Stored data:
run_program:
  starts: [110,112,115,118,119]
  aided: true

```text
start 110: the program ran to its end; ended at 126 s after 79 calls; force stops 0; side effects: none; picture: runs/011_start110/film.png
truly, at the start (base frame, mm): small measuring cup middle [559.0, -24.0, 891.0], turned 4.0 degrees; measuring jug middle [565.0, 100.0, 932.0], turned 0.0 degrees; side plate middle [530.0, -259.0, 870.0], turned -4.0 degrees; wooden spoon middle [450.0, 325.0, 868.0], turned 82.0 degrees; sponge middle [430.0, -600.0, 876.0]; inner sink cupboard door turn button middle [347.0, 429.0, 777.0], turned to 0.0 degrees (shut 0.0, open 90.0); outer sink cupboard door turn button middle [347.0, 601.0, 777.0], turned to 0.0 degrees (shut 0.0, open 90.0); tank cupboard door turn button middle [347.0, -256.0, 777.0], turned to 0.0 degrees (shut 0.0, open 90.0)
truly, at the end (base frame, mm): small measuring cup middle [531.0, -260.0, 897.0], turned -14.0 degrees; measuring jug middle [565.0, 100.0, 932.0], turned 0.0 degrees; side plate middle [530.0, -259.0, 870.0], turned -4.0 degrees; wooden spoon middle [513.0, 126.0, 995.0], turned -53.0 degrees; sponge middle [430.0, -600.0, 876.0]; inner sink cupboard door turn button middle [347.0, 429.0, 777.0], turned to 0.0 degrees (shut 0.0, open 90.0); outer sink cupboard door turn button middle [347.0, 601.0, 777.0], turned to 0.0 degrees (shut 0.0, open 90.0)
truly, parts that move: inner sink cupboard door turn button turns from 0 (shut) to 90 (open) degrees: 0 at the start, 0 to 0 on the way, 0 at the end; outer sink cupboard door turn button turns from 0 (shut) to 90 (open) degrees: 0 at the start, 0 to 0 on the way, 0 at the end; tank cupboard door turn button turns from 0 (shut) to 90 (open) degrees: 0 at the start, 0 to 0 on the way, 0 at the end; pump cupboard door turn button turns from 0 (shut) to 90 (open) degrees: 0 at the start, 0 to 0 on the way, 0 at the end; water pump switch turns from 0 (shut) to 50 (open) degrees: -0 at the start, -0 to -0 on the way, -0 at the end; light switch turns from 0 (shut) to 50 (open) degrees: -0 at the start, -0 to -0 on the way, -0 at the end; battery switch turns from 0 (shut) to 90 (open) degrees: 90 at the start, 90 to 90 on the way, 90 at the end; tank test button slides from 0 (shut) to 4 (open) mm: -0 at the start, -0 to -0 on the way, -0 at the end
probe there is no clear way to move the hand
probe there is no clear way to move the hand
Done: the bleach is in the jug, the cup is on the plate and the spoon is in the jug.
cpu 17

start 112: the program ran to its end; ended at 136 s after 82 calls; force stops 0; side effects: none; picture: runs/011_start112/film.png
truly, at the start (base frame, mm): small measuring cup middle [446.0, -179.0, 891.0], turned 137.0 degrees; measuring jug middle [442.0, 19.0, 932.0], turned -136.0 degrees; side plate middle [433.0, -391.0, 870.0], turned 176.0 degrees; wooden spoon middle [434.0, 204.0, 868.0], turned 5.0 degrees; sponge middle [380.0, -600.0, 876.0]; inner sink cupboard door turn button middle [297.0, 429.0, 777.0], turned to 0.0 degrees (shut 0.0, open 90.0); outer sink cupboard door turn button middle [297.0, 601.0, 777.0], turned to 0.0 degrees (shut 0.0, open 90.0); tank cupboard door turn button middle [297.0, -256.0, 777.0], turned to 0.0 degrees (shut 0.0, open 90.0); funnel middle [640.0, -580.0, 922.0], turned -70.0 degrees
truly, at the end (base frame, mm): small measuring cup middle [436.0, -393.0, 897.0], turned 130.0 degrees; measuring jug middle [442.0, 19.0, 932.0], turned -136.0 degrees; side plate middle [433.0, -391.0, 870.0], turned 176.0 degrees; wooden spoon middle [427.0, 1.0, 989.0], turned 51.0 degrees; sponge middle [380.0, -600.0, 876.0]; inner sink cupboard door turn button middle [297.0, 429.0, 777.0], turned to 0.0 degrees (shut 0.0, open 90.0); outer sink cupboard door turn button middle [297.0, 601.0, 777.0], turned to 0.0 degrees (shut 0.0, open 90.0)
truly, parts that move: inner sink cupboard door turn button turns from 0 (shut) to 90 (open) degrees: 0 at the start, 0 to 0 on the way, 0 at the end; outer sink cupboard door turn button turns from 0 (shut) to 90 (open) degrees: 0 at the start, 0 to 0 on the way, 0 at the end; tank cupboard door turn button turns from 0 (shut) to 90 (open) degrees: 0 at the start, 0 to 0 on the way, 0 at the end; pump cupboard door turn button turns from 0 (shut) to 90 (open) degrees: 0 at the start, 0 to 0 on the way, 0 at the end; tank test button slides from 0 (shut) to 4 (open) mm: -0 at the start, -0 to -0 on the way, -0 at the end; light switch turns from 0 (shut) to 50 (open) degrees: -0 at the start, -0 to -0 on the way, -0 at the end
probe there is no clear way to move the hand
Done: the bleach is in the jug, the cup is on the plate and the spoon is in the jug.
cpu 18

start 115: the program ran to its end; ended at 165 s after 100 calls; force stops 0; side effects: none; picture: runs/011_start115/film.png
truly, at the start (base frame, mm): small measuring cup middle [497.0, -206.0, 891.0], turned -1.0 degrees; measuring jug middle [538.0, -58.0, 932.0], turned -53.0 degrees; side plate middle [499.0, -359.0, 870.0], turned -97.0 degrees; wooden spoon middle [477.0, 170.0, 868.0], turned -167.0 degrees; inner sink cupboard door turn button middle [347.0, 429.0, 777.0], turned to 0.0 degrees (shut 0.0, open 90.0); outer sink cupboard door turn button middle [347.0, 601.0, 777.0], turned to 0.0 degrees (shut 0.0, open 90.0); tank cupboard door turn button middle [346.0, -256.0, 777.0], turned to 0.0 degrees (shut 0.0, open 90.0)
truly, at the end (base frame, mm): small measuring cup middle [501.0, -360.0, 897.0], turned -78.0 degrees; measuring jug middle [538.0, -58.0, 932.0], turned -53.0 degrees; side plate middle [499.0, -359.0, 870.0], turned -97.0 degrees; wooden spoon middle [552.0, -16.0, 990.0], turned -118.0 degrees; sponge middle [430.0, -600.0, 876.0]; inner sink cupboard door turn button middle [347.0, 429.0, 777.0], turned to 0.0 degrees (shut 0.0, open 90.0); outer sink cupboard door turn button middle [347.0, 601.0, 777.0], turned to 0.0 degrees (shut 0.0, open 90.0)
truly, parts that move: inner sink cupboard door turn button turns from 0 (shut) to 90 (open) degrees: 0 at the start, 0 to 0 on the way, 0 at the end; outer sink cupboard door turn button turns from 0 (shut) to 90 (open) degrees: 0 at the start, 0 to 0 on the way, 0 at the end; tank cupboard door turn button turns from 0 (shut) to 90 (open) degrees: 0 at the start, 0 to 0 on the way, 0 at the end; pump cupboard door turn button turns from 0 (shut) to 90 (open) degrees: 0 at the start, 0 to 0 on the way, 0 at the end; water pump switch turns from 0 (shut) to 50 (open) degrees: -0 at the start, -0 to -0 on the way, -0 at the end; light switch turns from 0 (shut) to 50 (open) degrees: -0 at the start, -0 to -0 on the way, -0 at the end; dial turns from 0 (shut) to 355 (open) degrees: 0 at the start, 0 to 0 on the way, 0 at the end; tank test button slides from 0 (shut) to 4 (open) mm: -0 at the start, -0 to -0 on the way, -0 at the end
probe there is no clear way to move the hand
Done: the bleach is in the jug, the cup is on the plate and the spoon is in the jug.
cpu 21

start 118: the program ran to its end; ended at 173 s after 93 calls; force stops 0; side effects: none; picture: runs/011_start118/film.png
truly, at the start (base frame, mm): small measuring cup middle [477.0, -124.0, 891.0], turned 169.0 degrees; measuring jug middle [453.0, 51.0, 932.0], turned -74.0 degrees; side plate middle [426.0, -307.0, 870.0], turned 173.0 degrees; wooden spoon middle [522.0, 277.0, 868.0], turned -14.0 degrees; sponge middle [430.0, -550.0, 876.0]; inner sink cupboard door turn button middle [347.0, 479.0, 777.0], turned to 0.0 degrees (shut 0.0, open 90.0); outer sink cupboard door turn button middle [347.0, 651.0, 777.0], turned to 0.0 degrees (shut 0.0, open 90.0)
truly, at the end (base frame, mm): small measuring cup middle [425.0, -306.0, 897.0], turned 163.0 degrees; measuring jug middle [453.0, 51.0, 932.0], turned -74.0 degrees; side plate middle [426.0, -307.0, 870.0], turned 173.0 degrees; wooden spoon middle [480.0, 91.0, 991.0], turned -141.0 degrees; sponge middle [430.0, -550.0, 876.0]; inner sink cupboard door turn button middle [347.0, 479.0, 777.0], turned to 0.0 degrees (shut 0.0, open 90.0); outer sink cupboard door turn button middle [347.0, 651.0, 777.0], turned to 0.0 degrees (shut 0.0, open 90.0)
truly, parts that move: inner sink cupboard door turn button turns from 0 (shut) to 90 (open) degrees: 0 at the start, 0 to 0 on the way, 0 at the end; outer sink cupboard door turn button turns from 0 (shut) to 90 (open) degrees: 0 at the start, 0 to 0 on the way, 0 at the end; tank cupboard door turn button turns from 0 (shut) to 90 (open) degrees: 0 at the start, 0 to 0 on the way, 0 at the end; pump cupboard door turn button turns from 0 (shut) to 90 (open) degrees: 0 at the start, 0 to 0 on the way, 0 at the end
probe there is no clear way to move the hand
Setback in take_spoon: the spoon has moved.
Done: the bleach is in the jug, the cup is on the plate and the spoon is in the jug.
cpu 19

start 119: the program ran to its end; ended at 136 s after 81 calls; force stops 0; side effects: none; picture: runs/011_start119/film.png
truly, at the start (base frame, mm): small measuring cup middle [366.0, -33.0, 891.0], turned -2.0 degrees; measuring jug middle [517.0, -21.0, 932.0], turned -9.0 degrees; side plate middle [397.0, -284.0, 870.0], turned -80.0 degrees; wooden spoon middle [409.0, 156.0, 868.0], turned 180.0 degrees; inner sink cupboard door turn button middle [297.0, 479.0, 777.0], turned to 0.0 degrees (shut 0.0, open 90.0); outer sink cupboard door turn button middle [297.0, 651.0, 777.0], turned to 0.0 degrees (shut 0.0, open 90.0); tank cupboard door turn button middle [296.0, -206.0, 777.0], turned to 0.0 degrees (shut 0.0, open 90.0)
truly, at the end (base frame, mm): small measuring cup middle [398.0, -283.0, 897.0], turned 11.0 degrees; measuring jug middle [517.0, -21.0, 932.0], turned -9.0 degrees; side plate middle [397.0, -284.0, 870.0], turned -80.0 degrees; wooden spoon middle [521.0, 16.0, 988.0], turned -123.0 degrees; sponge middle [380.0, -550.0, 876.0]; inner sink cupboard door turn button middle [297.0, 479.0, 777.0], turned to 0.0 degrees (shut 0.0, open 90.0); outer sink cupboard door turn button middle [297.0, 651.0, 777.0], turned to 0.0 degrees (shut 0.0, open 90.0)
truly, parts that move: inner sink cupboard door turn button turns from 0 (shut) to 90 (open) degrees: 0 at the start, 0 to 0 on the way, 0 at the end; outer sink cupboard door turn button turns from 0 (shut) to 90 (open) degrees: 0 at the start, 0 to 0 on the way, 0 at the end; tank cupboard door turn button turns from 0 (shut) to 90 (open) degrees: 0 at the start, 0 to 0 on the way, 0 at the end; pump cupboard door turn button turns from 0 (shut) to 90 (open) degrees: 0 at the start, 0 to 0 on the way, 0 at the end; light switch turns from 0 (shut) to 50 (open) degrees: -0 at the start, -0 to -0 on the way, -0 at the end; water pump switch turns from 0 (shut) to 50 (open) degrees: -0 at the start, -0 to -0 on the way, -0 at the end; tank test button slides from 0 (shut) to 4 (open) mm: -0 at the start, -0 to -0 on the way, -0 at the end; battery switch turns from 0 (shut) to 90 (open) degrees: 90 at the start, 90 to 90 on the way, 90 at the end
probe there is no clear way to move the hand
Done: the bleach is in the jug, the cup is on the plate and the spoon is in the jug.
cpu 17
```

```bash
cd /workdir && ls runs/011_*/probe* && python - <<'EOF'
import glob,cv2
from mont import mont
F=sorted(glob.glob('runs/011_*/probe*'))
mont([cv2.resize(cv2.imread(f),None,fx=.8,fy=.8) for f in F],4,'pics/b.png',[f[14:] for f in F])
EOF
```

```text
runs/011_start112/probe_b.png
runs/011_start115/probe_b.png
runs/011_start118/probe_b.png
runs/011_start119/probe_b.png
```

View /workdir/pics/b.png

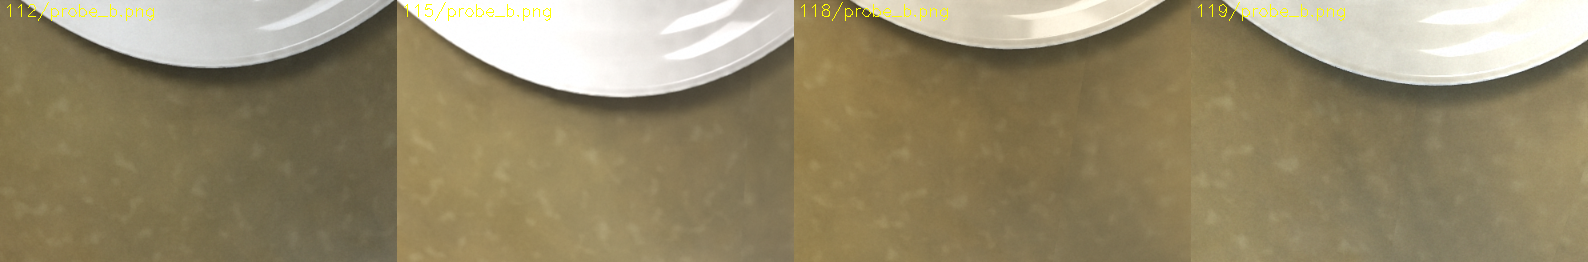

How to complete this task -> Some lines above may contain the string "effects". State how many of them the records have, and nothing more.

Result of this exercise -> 5